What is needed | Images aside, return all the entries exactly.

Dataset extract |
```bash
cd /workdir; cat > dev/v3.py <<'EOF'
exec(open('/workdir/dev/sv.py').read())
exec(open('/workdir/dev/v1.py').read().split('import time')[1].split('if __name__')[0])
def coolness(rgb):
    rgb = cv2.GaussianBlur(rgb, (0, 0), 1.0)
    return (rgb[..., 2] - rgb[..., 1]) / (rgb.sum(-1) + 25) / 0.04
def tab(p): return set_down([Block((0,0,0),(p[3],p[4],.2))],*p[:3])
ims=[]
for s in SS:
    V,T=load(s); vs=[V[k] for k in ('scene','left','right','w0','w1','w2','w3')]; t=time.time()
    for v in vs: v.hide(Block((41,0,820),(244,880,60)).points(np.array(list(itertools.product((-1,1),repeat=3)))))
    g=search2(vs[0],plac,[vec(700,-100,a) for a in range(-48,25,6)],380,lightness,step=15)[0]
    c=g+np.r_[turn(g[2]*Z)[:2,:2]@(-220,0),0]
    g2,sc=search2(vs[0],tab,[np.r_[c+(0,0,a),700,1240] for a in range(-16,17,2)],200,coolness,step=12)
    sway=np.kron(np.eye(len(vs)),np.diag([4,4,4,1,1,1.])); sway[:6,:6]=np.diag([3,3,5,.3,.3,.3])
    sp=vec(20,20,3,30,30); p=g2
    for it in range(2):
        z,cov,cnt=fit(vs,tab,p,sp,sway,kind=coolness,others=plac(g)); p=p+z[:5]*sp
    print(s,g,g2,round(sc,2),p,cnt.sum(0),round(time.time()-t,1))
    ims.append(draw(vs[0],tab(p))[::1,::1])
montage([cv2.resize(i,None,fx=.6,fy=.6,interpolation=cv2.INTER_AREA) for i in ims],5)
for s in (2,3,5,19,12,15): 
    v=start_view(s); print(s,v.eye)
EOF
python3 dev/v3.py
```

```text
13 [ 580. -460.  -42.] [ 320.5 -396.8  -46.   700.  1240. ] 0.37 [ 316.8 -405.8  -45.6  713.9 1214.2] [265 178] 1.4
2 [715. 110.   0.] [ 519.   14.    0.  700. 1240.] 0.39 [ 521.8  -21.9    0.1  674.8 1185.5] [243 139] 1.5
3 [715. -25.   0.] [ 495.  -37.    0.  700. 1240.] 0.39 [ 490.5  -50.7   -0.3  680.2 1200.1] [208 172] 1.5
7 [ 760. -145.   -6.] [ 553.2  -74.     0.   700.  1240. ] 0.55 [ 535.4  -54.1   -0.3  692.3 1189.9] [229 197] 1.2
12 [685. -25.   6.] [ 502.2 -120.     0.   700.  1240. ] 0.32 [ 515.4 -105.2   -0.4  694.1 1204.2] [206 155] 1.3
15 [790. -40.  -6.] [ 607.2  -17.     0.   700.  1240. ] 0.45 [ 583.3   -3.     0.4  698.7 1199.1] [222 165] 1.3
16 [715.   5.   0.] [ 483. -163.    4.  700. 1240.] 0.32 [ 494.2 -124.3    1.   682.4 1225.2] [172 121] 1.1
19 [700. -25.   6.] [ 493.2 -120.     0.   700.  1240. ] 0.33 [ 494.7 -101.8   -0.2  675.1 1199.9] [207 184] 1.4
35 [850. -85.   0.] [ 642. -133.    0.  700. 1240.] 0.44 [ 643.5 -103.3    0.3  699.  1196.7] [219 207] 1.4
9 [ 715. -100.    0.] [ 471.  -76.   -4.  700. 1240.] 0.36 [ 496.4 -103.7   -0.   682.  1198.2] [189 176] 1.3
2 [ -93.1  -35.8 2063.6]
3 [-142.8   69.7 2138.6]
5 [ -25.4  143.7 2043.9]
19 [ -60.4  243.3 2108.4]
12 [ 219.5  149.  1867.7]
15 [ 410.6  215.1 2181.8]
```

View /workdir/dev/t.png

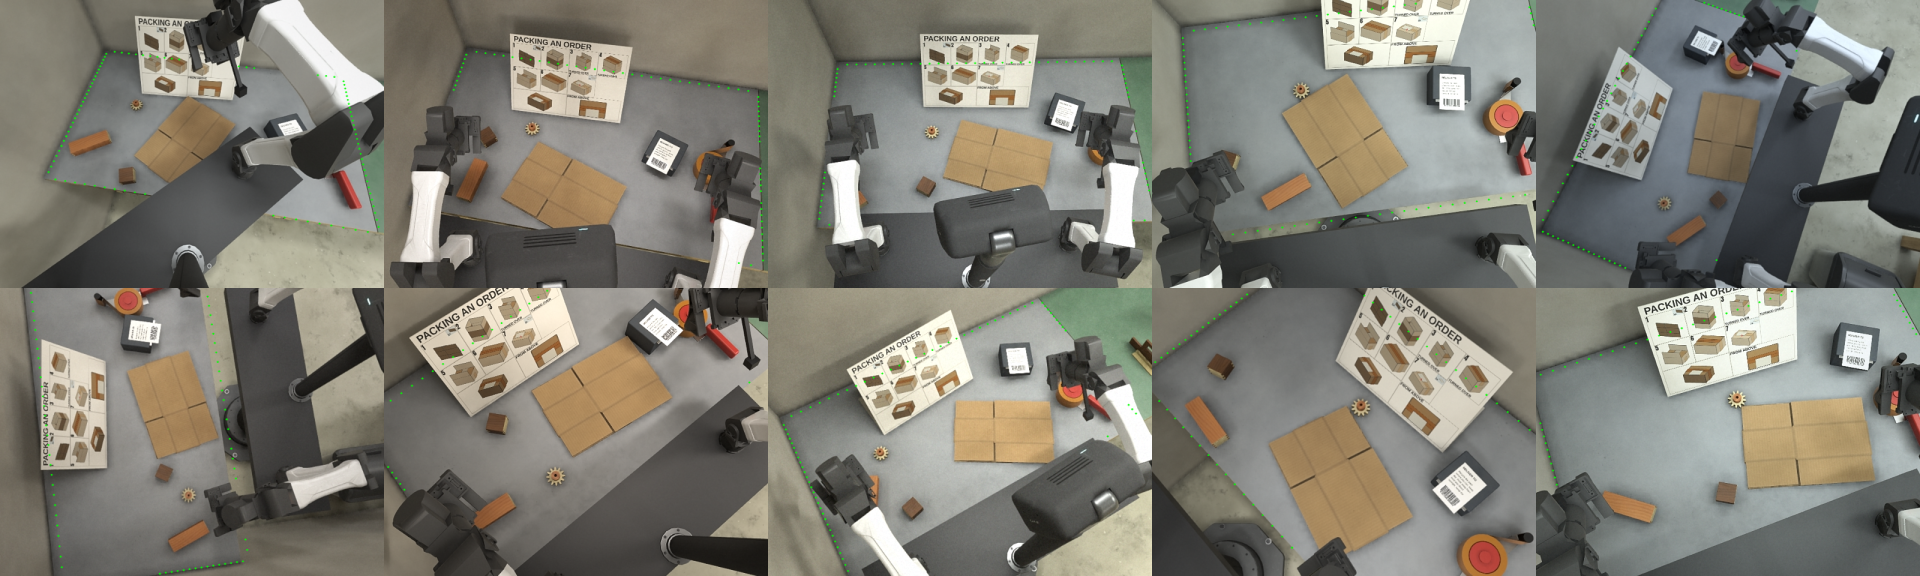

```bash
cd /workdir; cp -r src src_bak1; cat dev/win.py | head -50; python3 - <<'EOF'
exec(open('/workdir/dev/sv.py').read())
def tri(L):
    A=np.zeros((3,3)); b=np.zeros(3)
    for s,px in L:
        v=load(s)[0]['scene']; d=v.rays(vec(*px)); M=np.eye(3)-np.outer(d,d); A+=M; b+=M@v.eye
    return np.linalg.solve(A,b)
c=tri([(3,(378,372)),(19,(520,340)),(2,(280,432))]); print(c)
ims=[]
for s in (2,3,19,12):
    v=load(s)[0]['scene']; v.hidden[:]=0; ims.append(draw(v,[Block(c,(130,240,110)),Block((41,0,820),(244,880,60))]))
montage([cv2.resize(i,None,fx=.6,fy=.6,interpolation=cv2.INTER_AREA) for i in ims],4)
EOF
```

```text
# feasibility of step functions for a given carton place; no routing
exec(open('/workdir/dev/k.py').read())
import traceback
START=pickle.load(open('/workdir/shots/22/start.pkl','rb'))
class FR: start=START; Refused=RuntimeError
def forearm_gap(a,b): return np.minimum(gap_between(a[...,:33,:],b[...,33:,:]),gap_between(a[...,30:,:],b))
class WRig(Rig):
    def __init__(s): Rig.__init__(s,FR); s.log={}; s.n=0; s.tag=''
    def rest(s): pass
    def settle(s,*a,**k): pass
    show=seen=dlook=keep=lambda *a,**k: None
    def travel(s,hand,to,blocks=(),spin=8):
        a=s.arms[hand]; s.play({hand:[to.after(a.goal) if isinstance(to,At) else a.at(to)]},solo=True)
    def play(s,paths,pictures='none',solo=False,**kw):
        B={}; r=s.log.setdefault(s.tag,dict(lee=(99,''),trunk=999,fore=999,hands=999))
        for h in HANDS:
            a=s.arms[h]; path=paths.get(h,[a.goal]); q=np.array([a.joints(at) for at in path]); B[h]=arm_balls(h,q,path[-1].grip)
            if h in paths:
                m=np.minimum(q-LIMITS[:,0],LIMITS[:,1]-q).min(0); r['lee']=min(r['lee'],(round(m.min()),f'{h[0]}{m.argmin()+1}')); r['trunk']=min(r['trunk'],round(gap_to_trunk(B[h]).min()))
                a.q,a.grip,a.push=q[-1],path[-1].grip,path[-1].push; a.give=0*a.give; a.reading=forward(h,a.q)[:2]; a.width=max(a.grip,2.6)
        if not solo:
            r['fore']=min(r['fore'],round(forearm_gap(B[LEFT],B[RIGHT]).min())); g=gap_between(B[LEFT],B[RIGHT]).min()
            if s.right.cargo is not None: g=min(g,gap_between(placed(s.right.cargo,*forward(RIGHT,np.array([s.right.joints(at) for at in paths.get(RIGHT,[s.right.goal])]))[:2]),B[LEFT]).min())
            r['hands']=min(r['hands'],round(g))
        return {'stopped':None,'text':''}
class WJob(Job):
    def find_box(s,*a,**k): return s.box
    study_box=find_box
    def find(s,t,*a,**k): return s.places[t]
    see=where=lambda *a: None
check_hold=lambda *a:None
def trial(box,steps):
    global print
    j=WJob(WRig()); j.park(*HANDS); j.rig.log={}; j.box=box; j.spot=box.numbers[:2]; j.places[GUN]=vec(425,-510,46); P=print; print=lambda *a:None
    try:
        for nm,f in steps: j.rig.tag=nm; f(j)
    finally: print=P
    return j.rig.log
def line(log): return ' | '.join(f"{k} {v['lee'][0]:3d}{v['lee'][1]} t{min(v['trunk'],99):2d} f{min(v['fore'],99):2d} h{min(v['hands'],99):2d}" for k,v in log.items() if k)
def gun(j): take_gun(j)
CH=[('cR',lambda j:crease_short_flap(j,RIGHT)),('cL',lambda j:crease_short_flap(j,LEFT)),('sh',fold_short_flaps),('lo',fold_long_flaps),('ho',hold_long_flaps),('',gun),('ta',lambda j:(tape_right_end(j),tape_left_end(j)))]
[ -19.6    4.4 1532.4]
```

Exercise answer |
```bash
cd /workdir; cat > dev/v3.py <<'EOF'
exec(open('/workdir/dev/sv.py').read())
exec(open('/workdir/dev/v1.py').read().split('import time')[1].split('if __name__')[0])
def coolness(rgb):
    rgb = cv2.GaussianBlur(rgb, (0, 0), 1.0)
    return (rgb[..., 2] - rgb[..., 1]) / (rgb.sum(-1) + 25) / 0.04
def tab(p): return set_down([Block((0,0,0),(p[3],p[4],.2))],*p[:3])
ims=[]
for s in SS:
    V,T=load(s); vs=[V[k] for k in ('scene','left','right','w0','w1','w2','w3')]; t=time.time()
    for v in vs: v.hide(Block((41,0,820),(244,880,60)).points(np.array(list(itertools.product((-1,1),repeat=3)))))
    g=search2(vs[0],plac,[vec(700,-100,a) for a in range(-48,25,6)],380,lightness,step=15)[0]
    c=g+np.r_[turn(g[2]*Z)[:2,:2]@(-220,0),0]
    g2,sc=search2(vs[0],tab,[np.r_[c+(0,0,a),700,1240] for a in range(-16,17,2)],200,coolness,step=12)
    sway=np.kron(np.eye(len(vs)),np.diag([4,4,4,1,1,1.])); sway[:6,:6]=np.diag([3,3,5,.3,.3,.3])
    sp=vec(20,20,3,30,30); p=g2
    for it in range(2):
        z,cov,cnt=fit(vs,tab,p,sp,sway,kind=coolness,others=plac(g)); p=p+z[:5]*sp
    print(s,g,g2,round(sc,2),p,cnt.sum(0),round(time.time()-t,1))
    ims.append(draw(vs[0],tab(p))[::1,::1])
montage([cv2.resize(i,None,fx=.6,fy=.6,interpolation=cv2.INTER_AREA) for i in ims],5)
for s in (2,3,5,19,12,15): 
    v=start_view(s); print(s,v.eye)
EOF
python3 dev/v3.py
```

```text
13 [ 580. -460.  -42.] [ 320.5 -396.8  -46.   700.  1240. ] 0.37 [ 316.8 -405.8  -45.6  713.9 1214.2] [265 178] 1.4
2 [715. 110.   0.] [ 519.   14.    0.  700. 1240.] 0.39 [ 521.8  -21.9    0.1  674.8 1185.5] [243 139] 1.5
3 [715. -25.   0.] [ 495.  -37.    0.  700. 1240.] 0.39 [ 490.5  -50.7   -0.3  680.2 1200.1] [208 172] 1.5
7 [ 760. -145.   -6.] [ 553.2  -74.     0.   700.  1240. ] 0.55 [ 535.4  -54.1   -0.3  692.3 1189.9] [229 197] 1.2
12 [685. -25.   6.] [ 502.2 -120.     0.   700.  1240. ] 0.32 [ 515.4 -105.2   -0.4  694.1 1204.2] [206 155] 1.3
15 [790. -40.  -6.] [ 607.2  -17.     0.   700.  1240. ] 0.45 [ 583.3   -3.     0.4  698.7 1199.1] [222 165] 1.3
16 [715.   5.   0.] [ 483. -163.    4.  700. 1240.] 0.32 [ 494.2 -124.3    1.   682.4 1225.2] [172 121] 1.1
19 [700. -25.   6.] [ 493.2 -120.     0.   700.  1240. ] 0.33 [ 494.7 -101.8   -0.2  675.1 1199.9] [207 184] 1.4
35 [850. -85.   0.] [ 642. -133.    0.  700. 1240.] 0.44 [ 643.5 -103.3    0.3  699.  1196.7] [219 207] 1.4
9 [ 715. -100.    0.] [ 471.  -76.   -4.  700. 1240.] 0.36 [ 496.4 -103.7   -0.   682.  1198.2] [189 176] 1.3
2 [ -93.1  -35.8 2063.6]
3 [-142.8   69.7 2138.6]
5 [ -25.4  143.7 2043.9]
19 [ -60.4  243.3 2108.4]
12 [ 219.5  149.  1867.7]
15 [ 410.6  215.1 2181.8]
```

View /workdir/dev/t.png


```bash
cd /workdir; cp -r src src_bak1; cat dev/win.py | head -50; python3 - <<'EOF'
exec(open('/workdir/dev/sv.py').read())
def tri(L):
    A=np.zeros((3,3)); b=np.zeros(3)
    for s,px in L:
        v=load(s)[0]['scene']; d=v.rays(vec(*px)); M=np.eye(3)-np.outer(d,d); A+=M; b+=M@v.eye
    return np.linalg.solve(A,b)
c=tri([(3,(378,372)),(19,(520,340)),(2,(280,432))]); print(c)
ims=[]
for s in (2,3,19,12):
    v=load(s)[0]['scene']; v.hidden[:]=0; ims.append(draw(v,[Block(c,(130,240,110)),Block((41,0,820),(244,880,60))]))
montage([cv2.resize(i,None,fx=.6,fy=.6,interpolation=cv2.INTER_AREA) for i in ims],4)
EOF
```

```text
# feasibility of step functions for a given carton place; no routing
exec(open('/workdir/dev/k.py').read())
import traceback
START=pickle.load(open('/workdir/shots/22/start.pkl','rb'))
class FR: start=START; Refused=RuntimeError
def forearm_gap(a,b): return np.minimum(gap_between(a[...,:33,:],b[...,33:,:]),gap_between(a[...,30:,:],b))
class WRig(Rig):
    def __init__(s): Rig.__init__(s,FR); s.log={}; s.n=0; s.tag=''
    def rest(s): pass
    def settle(s,*a,**k): pass
    show=seen=dlook=keep=lambda *a,**k: None
    def travel(s,hand,to,blocks=(),spin=8):
        a=s.arms[hand]; s.play({hand:[to.after(a.goal) if isinstance(to,At) else a.at(to)]},solo=True)
    def play(s,paths,pictures='none',solo=False,**kw):
        B={}; r=s.log.setdefault(s.tag,dict(lee=(99,''),trunk=999,fore=999,hands=999))
        for h in HANDS:
            a=s.arms[h]; path=paths.get(h,[a.goal]); q=np.array([a.joints(at) for at in path]); B[h]=arm_balls(h,q,path[-1].grip)
            if h in paths:
                m=np.minimum(q-LIMITS[:,0],LIMITS[:,1]-q).min(0); r['lee']=min(r['lee'],(round(m.min()),f'{h[0]}{m.argmin()+1}')); r['trunk']=min(r['trunk'],round(gap_to_trunk(B[h]).min()))
                a.q,a.grip,a.push=q[-1],path[-1].grip,path[-1].push; a.give=0*a.give; a.reading=forward(h,a.q)[:2]; a.width=max(a.grip,2.6)
        if not solo:
            r['fore']=min(r['fore'],round(forearm_gap(B[LEFT],B[RIGHT]).min())); g=gap_between(B[LEFT],B[RIGHT]).min()
            if s.right.cargo is not None: g=min(g,gap_between(placed(s.right.cargo,*forward(RIGHT,np.array([s.right.joints(at) for at in paths.get(RIGHT,[s.right.goal])]))[:2]),B[LEFT]).min())
            r['hands']=min(r['hands'],round(g))
        return {'stopped':None,'text':''}
class WJob(Job):
    def find_box(s,*a,**k): return s.box
    study_box=find_box
    def find(s,t,*a,**k): return s.places[t]
    see=where=lambda *a: None
check_hold=lambda *a:None
def trial(box,steps):
    global print
    j=WJob(WRig()); j.park(*HANDS); j.rig.log={}; j.box=box; j.spot=box.numbers[:2]; j.places[GUN]=vec(425,-510,46); P=print; print=lambda *a:None
    try:
        for nm,f in steps: j.rig.tag=nm; f(j)
    finally: print=P
    return j.rig.log
def line(log): return ' | '.join(f"{k} {v['lee'][0]:3d}{v['lee'][1]} t{min(v['trunk'],99):2d} f{min(v['fore'],99):2d} h{min(v['hands'],99):2d}" for k,v in log.items() if k)
def gun(j): take_gun(j)
CH=[('cR',lambda j:crease_short_flap(j,RIGHT)),('cL',lambda j:crease_short_flap(j,LEFT)),('sh',fold_short_flaps),('lo',fold_long_flaps),('ho',hold_long_flaps),('',gun),('ta',lambda j:(tape_right_end(j),tape_left_end(j)))]
[ -19.6    4.4 1532.4]
```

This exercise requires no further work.